During the Saturday rally, a high school girl took the microphone and said before the crowd: "I drove four hours to join this rally because I don't want to die."

Chung Sun Hee, a popular comedian, was forced to quit three radio and TV programs after her comment, which was construed as hostile to the anti-beef demonstrators, triggered a flood of hate mail to her employers and commercial sponsors. Protesters also flooded companies with phone calls warning of product boycotts if they did not withdraw ads from the country's three main conservative dailies, whose editorials urged "reason and rationality."

"This protest has turned into a rally for political demagoguery," said Seo Kyong Seok, a Christian pastor who held a one-man protest near City Hall Plaza against beef demonstrators.

Choi See Joong, chairman of the Broadcasting and Communications Commission, said the government had no immediate plans to intervene to stop what critics called false information on the Internet.

"For me, this is a hot potato," said Choi, a close confidant of Lee. "For now, when I watch the candlelight protests, I try not to see its political meanings. Instead, I try to see the positive side of young people's passion on the Internet."

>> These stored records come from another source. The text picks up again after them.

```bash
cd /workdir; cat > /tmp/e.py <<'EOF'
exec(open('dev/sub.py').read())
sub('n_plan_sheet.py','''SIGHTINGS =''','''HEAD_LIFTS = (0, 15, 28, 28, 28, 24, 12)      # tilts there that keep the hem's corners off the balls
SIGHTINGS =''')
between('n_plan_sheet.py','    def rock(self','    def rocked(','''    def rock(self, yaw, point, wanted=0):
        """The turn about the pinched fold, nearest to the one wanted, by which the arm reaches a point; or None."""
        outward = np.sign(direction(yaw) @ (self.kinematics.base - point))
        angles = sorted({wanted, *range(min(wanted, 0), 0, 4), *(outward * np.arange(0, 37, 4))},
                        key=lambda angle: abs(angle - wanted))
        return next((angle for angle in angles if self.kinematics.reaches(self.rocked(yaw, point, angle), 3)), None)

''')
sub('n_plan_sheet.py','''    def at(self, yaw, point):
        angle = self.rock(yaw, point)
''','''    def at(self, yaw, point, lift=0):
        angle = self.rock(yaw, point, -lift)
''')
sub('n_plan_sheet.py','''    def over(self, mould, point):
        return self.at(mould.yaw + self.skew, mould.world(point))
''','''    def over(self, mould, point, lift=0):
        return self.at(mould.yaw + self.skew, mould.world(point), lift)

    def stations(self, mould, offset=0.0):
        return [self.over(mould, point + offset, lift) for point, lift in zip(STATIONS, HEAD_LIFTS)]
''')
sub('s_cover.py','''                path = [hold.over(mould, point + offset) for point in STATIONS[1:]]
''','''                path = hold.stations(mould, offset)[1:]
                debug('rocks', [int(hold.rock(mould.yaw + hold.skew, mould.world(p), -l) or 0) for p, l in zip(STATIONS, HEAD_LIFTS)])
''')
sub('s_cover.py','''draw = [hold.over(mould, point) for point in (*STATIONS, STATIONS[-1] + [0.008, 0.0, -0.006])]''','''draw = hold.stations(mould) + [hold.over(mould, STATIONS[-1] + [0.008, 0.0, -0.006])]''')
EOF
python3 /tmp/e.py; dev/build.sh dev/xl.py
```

U.S. talks end inconclusively

Official said Monday that the top U.S. and South Korean trade envoys broke off - and then agreed to resume - talks on revising a beef import deal, Choe Sang-Hun reported from Seoul.

Kim Jong Hoon, South Korea's trade minister, was scheduled to fly home after both governments announced that two days of talks between Kim and Susan Schwab, the U.S. trade representative, broke down without an immediate breakthrough.

Only hours after that announcement, the South Korean Foreign Ministry said Kim would remain for talks Monday at Washington's request. The ministry's statement did not elaborate.

South Korea is asking that U.S. exporters exclude meat from cattle 30 months and older, despite an April agreement that makes no such age restrictions and statements from both governments that they do not intend to renegotiate the accord. Younger cattle are believed to be less likely to have mad cow disease.

South Korea agreed in April to lift an import ban on U.S. beef, first imposed in 2003 after a case of mad cow disease was discovered in the United States.